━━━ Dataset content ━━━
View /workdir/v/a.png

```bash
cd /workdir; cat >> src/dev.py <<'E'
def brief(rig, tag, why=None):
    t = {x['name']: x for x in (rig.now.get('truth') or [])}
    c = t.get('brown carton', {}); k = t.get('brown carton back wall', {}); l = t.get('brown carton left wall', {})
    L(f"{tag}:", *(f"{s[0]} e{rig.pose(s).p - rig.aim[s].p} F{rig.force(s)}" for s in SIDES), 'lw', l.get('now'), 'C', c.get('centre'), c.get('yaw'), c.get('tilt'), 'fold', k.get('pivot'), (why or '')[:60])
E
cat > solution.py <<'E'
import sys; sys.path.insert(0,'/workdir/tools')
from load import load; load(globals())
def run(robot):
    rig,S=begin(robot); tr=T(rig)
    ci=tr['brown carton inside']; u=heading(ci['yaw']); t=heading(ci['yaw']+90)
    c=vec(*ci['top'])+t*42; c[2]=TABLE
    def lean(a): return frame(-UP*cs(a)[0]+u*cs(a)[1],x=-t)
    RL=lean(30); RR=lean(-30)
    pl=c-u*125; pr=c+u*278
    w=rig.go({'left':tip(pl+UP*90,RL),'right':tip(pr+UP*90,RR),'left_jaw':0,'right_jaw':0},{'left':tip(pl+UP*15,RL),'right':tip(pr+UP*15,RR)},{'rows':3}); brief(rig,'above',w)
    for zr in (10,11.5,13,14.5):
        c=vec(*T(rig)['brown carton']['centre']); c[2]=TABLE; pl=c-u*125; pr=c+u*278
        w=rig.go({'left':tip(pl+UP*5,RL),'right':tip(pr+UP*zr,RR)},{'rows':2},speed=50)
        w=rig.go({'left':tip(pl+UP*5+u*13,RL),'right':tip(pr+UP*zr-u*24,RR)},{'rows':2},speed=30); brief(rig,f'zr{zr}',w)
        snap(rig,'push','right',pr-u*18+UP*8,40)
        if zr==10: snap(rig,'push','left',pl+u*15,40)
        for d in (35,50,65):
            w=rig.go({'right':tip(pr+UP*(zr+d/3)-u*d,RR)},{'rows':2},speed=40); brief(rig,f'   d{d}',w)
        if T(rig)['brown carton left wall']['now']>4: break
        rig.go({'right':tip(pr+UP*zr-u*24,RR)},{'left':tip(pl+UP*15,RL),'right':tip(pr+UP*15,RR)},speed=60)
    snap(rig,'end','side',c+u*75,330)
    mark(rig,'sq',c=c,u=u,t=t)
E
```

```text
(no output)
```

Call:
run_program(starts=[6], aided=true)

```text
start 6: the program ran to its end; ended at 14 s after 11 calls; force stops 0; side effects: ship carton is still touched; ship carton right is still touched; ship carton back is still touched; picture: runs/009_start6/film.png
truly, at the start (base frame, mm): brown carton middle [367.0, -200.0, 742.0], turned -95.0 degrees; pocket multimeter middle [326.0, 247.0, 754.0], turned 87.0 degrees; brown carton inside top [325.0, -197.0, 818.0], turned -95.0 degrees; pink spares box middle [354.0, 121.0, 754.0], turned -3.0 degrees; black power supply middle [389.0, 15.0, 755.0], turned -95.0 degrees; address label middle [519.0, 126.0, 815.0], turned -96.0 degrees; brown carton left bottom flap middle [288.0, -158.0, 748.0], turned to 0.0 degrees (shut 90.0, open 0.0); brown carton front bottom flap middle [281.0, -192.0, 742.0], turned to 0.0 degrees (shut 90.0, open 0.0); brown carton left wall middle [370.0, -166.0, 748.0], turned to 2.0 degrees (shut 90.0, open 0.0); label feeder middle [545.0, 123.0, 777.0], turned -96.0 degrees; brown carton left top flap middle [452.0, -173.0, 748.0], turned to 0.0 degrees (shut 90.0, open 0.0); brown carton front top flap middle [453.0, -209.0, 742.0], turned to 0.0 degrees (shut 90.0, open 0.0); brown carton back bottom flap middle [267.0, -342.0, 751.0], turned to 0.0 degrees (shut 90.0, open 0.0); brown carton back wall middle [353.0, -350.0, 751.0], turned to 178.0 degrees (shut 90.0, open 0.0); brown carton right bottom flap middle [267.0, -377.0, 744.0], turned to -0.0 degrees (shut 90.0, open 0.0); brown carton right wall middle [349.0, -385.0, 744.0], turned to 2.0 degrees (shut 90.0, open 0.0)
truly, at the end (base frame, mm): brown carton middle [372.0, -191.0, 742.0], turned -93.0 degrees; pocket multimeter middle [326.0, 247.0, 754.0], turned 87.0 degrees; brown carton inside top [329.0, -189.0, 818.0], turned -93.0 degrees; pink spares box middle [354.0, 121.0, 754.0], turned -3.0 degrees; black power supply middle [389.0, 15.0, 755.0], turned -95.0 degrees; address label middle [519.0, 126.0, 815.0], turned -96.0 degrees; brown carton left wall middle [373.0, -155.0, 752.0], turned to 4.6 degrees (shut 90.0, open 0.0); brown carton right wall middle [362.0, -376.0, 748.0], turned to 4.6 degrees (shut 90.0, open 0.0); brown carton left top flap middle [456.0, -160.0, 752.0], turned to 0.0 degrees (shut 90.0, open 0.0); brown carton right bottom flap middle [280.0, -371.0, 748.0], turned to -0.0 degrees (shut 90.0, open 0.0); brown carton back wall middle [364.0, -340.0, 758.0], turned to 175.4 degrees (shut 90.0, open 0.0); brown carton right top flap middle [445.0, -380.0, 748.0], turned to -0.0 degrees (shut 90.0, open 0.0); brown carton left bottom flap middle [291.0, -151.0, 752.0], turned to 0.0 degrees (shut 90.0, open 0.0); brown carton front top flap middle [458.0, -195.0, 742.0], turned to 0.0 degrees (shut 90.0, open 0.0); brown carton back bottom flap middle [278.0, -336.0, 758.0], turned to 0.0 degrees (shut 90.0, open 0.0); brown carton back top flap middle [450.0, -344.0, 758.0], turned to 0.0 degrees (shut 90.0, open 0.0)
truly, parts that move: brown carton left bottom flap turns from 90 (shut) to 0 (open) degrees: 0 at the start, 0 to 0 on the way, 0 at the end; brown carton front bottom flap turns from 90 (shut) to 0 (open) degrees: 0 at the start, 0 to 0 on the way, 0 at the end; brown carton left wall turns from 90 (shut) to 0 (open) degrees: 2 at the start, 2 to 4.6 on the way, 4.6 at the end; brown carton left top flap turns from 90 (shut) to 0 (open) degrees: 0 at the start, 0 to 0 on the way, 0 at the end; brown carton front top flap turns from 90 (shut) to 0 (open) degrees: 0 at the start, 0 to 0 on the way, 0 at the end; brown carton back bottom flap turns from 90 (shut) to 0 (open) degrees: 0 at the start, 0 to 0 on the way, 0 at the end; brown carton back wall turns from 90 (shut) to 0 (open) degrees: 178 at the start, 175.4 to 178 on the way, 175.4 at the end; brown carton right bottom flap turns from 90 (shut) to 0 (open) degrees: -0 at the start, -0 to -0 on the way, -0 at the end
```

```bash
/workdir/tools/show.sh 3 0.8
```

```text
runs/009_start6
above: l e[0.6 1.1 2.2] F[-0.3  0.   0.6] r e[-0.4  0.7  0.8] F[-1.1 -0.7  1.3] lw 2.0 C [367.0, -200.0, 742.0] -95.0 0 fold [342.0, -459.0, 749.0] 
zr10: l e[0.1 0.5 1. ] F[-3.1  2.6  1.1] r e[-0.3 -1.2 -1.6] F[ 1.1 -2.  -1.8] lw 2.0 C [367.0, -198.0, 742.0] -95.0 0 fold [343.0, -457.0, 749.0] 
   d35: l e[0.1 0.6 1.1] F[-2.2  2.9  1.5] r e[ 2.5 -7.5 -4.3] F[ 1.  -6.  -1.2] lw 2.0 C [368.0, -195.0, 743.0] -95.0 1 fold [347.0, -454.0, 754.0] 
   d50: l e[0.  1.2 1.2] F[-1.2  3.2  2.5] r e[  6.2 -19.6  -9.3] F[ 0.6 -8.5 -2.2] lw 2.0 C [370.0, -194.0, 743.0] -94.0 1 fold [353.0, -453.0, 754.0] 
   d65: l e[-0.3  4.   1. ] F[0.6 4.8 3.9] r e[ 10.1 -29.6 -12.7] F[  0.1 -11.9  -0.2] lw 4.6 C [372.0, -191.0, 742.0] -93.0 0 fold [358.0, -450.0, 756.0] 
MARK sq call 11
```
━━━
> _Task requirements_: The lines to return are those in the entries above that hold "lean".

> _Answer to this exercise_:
    def lean(a): return frame(-UP*cs(a)[0]+u*cs(a)[1],x=-t)
    RL=lean(30); RR=lean(-30)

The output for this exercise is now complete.